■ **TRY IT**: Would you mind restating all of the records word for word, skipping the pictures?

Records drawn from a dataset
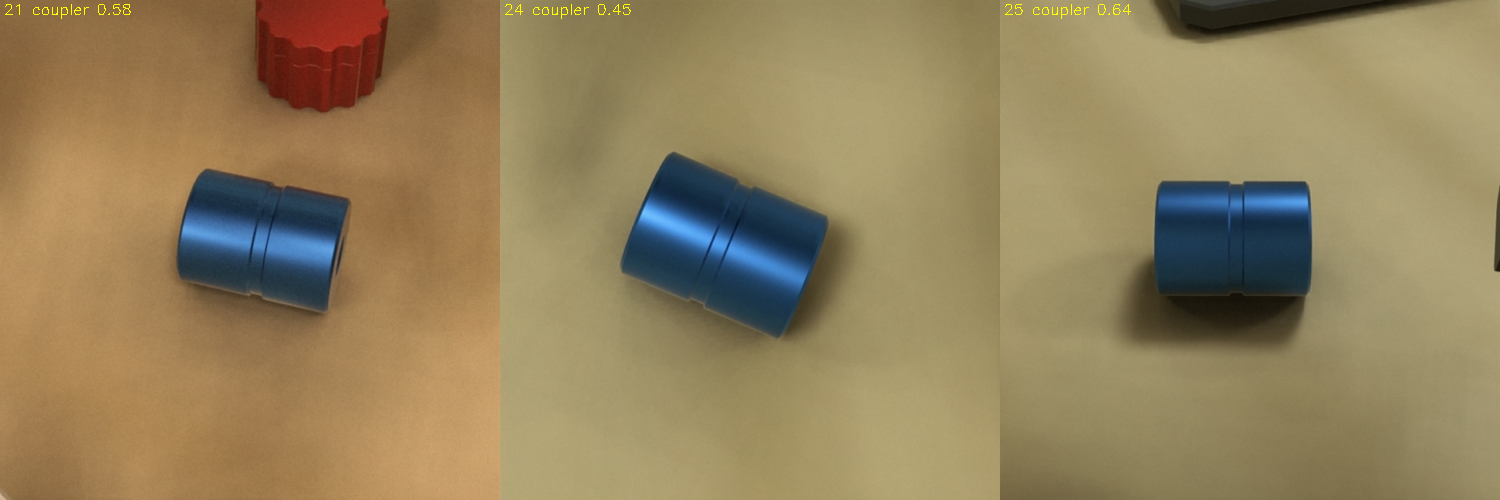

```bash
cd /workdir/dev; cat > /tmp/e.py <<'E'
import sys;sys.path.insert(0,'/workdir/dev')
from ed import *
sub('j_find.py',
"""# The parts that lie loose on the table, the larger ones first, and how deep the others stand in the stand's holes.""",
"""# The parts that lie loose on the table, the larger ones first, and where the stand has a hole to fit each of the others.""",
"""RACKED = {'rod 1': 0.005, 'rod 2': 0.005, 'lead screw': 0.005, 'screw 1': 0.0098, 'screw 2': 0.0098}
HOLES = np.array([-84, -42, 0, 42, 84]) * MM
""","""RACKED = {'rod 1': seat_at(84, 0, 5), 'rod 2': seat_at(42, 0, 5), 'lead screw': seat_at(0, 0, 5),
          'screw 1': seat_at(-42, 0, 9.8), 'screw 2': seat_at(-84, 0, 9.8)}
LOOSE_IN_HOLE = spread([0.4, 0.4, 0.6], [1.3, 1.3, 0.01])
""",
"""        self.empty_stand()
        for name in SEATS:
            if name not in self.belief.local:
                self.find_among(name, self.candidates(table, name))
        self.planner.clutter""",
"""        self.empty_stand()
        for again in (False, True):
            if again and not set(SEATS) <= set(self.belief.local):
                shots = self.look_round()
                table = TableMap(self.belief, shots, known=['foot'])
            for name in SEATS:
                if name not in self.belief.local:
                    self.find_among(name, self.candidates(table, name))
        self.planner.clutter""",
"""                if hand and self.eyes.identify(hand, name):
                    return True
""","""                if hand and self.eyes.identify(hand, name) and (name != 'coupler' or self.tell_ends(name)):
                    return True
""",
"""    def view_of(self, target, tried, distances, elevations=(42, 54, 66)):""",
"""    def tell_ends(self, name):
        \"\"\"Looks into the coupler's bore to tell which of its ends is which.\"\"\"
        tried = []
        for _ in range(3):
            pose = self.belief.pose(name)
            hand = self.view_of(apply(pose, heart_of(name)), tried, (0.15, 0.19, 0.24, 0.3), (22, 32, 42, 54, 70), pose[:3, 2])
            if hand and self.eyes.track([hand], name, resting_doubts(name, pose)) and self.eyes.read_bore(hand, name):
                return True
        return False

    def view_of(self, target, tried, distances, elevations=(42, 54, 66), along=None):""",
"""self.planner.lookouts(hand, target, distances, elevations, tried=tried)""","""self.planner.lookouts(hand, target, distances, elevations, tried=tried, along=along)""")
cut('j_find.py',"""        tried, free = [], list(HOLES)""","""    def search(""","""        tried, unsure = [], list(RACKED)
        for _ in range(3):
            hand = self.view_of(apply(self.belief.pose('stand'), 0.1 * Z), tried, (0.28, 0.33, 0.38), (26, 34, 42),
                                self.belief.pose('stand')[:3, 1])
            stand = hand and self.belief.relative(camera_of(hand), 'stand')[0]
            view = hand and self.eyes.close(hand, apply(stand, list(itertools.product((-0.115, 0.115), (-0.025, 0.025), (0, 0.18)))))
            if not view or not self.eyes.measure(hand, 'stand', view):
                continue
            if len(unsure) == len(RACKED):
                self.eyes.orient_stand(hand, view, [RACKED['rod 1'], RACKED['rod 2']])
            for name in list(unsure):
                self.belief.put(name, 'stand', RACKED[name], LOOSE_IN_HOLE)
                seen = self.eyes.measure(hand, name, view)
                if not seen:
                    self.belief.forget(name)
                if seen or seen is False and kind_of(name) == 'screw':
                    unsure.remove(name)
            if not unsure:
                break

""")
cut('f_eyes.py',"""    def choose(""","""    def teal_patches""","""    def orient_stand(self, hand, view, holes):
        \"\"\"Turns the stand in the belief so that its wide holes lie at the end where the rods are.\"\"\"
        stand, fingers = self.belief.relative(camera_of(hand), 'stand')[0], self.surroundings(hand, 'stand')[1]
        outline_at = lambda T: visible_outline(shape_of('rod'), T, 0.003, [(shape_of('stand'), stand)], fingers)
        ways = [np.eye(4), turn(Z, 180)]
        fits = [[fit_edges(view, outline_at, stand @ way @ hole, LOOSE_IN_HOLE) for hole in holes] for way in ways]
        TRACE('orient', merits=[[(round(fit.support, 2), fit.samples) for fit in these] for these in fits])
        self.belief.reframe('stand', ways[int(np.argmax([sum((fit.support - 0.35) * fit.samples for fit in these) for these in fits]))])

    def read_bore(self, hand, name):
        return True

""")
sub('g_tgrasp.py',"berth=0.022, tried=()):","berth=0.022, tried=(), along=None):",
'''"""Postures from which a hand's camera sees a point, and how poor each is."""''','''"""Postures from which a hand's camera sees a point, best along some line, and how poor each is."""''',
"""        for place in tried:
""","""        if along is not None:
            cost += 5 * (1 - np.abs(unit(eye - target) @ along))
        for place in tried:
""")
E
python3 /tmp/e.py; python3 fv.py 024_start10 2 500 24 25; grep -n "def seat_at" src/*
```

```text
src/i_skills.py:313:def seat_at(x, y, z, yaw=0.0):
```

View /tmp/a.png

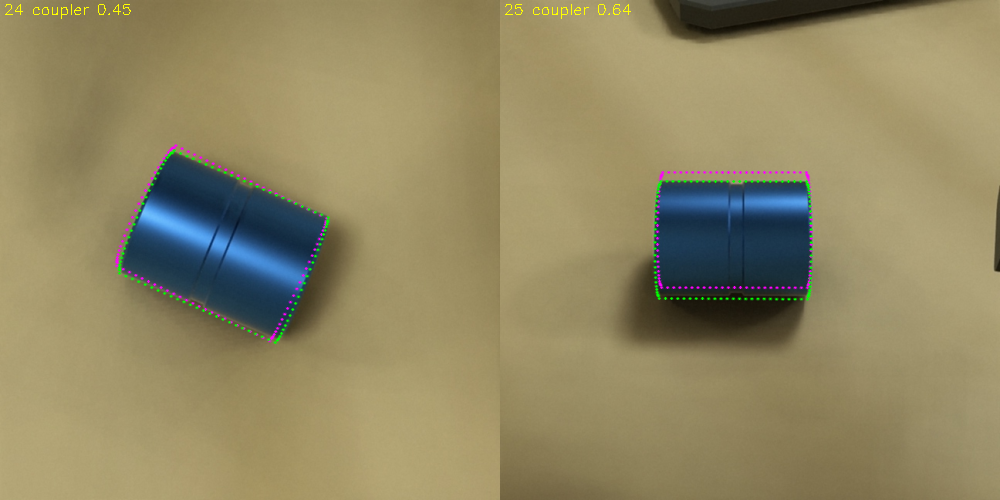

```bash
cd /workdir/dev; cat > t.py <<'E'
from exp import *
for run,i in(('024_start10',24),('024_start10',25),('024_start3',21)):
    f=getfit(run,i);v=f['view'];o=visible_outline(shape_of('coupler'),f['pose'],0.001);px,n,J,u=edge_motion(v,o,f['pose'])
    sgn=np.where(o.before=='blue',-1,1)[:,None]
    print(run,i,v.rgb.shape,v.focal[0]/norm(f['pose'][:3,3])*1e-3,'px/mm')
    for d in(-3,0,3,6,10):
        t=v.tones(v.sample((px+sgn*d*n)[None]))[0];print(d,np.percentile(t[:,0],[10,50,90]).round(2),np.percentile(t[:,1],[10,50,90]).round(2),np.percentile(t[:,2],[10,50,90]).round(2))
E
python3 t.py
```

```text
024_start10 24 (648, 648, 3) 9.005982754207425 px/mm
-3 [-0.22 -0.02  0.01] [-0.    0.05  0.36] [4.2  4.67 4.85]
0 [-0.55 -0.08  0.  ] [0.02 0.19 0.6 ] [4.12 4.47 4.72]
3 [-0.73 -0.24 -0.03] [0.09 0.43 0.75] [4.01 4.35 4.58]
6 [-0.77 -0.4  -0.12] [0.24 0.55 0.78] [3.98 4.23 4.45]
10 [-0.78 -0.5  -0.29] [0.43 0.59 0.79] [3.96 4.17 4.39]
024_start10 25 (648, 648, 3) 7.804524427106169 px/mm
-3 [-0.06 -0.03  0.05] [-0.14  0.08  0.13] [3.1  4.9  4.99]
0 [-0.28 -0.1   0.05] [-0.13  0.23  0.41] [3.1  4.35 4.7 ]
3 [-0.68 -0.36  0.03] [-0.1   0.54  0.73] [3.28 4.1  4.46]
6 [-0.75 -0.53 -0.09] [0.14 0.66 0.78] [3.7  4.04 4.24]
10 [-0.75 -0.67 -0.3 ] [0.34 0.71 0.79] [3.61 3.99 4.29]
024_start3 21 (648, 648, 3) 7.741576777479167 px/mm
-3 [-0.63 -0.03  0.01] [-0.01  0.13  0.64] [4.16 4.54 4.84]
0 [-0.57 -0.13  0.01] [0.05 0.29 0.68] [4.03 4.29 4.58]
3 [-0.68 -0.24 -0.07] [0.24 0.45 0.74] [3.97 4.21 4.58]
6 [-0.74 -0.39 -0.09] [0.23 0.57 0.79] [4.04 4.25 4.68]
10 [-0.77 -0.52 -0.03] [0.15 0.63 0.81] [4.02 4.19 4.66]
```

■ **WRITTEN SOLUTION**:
```bash
cd /workdir/dev; cat > /tmp/e.py <<'E'
import sys;sys.path.insert(0,'/workdir/dev')
from ed import *
sub('j_find.py',
"""# The parts that lie loose on the table, the larger ones first, and how deep the others stand in the stand's holes.""",
"""# The parts that lie loose on the table, the larger ones first, and where the stand has a hole to fit each of the others.""",
"""RACKED = {'rod 1': 0.005, 'rod 2': 0.005, 'lead screw': 0.005, 'screw 1': 0.0098, 'screw 2': 0.0098}
HOLES = np.array([-84, -42, 0, 42, 84]) * MM
""","""RACKED = {'rod 1': seat_at(84, 0, 5), 'rod 2': seat_at(42, 0, 5), 'lead screw': seat_at(0, 0, 5),
          'screw 1': seat_at(-42, 0, 9.8), 'screw 2': seat_at(-84, 0, 9.8)}
LOOSE_IN_HOLE = spread([0.4, 0.4, 0.6], [1.3, 1.3, 0.01])
""",
"""        self.empty_stand()
        for name in SEATS:
            if name not in self.belief.local:
                self.find_among(name, self.candidates(table, name))
        self.planner.clutter""",
"""        self.empty_stand()
        for again in (False, True):
            if again and not set(SEATS) <= set(self.belief.local):
                shots = self.look_round()
                table = TableMap(self.belief, shots, known=['foot'])
            for name in SEATS:
                if name not in self.belief.local:
                    self.find_among(name, self.candidates(table, name))
        self.planner.clutter""",
"""                if hand and self.eyes.identify(hand, name):
                    return True
""","""                if hand and self.eyes.identify(hand, name) and (name != 'coupler' or self.tell_ends(name)):
                    return True
""",
"""    def view_of(self, target, tried, distances, elevations=(42, 54, 66)):""",
"""    def tell_ends(self, name):
        \"\"\"Looks into the coupler's bore to tell which of its ends is which.\"\"\"
        tried = []
        for _ in range(3):
            pose = self.belief.pose(name)
            hand = self.view_of(apply(pose, heart_of(name)), tried, (0.15, 0.19, 0.24, 0.3), (22, 32, 42, 54, 70), pose[:3, 2])
            if hand and self.eyes.track([hand], name, resting_doubts(name, pose)) and self.eyes.read_bore(hand, name):
                return True
        return False

    def view_of(self, target, tried, distances, elevations=(42, 54, 66), along=None):""",
"""self.planner.lookouts(hand, target, distances, elevations, tried=tried)""","""self.planner.lookouts(hand, target, distances, elevations, tried=tried, along=along)""")
cut('j_find.py',"""        tried, free = [], list(HOLES)""","""    def search(""","""        tried, unsure = [], list(RACKED)
        for _ in range(3):
            hand = self.view_of(apply(self.belief.pose('stand'), 0.1 * Z), tried, (0.28, 0.33, 0.38), (26, 34, 42),
                                self.belief.pose('stand')[:3, 1])
            stand = hand and self.belief.relative(camera_of(hand), 'stand')[0]
            view = hand and self.eyes.close(hand, apply(stand, list(itertools.product((-0.115, 0.115), (-0.025, 0.025), (0, 0.18)))))
            if not view or not self.eyes.measure(hand, 'stand', view):
                continue
            if len(unsure) == len(RACKED):
                self.eyes.orient_stand(hand, view, [RACKED['rod 1'], RACKED['rod 2']])
            for name in list(unsure):
                self.belief.put(name, 'stand', RACKED[name], LOOSE_IN_HOLE)
                seen = self.eyes.measure(hand, name, view)
                if not seen:
                    self.belief.forget(name)
                if seen or seen is False and kind_of(name) == 'screw':
                    unsure.remove(name)
            if not unsure:
                break

""")
cut('f_eyes.py',"""    def choose(""","""    def teal_patches""","""    def orient_stand(self, hand, view, holes):
        \"\"\"Turns the stand in the belief so that its wide holes lie at the end where the rods are.\"\"\"
        stand, fingers = self.belief.relative(camera_of(hand), 'stand')[0], self.surroundings(hand, 'stand')[1]
        outline_at = lambda T: visible_outline(shape_of('rod'), T, 0.003, [(shape_of('stand'), stand)], fingers)
        ways = [np.eye(4), turn(Z, 180)]
        fits = [[fit_edges(view, outline_at, stand @ way @ hole, LOOSE_IN_HOLE) for hole in holes] for way in ways]
        TRACE('orient', merits=[[(round(fit.support, 2), fit.samples) for fit in these] for these in fits])
        self.belief.reframe('stand', ways[int(np.argmax([sum((fit.support - 0.35) * fit.samples for fit in these) for these in fits]))])

    def read_bore(self, hand, name):
        return True

""")
sub('g_tgrasp.py',"berth=0.022, tried=()):","berth=0.022, tried=(), along=None):",
'''"""Postures from which a hand's camera sees a point, and how poor each is."""''','''"""Postures from which a hand's camera sees a point, best along some line, and how poor each is."""''',
"""        for place in tried:
""","""        if along is not None:
            cost += 5 * (1 - np.abs(unit(eye - target) @ along))
        for place in tried:
""")
E
python3 /tmp/e.py; python3 fv.py 024_start10 2 500 24 25; grep -n "def seat_at" src/*
```

```text
src/i_skills.py:313:def seat_at(x, y, z, yaw=0.0):
```

View /tmp/a.png


```bash
cd /workdir/dev; cat > t.py <<'E'
from exp import *
for run,i in(('024_start10',24),('024_start10',25),('024_start3',21)):
    f=getfit(run,i);v=f['view'];o=visible_outline(shape_of('coupler'),f['pose'],0.001);px,n,J,u=edge_motion(v,o,f['pose'])
    sgn=np.where(o.before=='blue',-1,1)[:,None]
    print(run,i,v.rgb.shape,v.focal[0]/norm(f['pose'][:3,3])*1e-3,'px/mm')
    for d in(-3,0,3,6,10):
        t=v.tones(v.sample((px+sgn*d*n)[None]))[0];print(d,np.percentile(t[:,0],[10,50,90]).round(2),np.percentile(t[:,1],[10,50,90]).round(2),np.percentile(t[:,2],[10,50,90]).round(2))
E
python3 t.py
```

```text
024_start10 24 (648, 648, 3) 9.005982754207425 px/mm
-3 [-0.22 -0.02  0.01] [-0.    0.05  0.36] [4.2  4.67 4.85]
0 [-0.55 -0.08  0.  ] [0.02 0.19 0.6 ] [4.12 4.47 4.72]
3 [-0.73 -0.24 -0.03] [0.09 0.43 0.75] [4.01 4.35 4.58]
6 [-0.77 -0.4  -0.12] [0.24 0.55 0.78] [3.98 4.23 4.45]
10 [-0.78 -0.5  -0.29] [0.43 0.59 0.79] [3.96 4.17 4.39]
024_start10 25 (648, 648, 3) 7.804524427106169 px/mm
-3 [-0.06 -0.03  0.05] [-0.14  0.08  0.13] [3.1  4.9  4.99]
0 [-0.28 -0.1   0.05] [-0.13  0.23  0.41] [3.1  4.35 4.7 ]
3 [-0.68 -0.36  0.03] [-0.1   0.54  0.73] [3.28 4.1  4.46]
6 [-0.75 -0.53 -0.09] [0.14 0.66 0.78] [3.7  4.04 4.24]
10 [-0.75 -0.67 -0.3 ] [0.34 0.71 0.79] [3.61 3.99 4.29]
024_start3 21 (648, 648, 3) 7.741576777479167 px/mm
-3 [-0.63 -0.03  0.01] [-0.01  0.13  0.64] [4.16 4.54 4.84]
0 [-0.57 -0.13  0.01] [0.05 0.29 0.68] [4.03 4.29 4.58]
3 [-0.68 -0.24 -0.07] [0.24 0.45 0.74] [3.97 4.21 4.58]
6 [-0.74 -0.39 -0.09] [0.23 0.57 0.79] [4.04 4.25 4.68]
10 [-0.77 -0.52 -0.03] [0.15 0.63 0.81] [4.02 4.19 4.66]
```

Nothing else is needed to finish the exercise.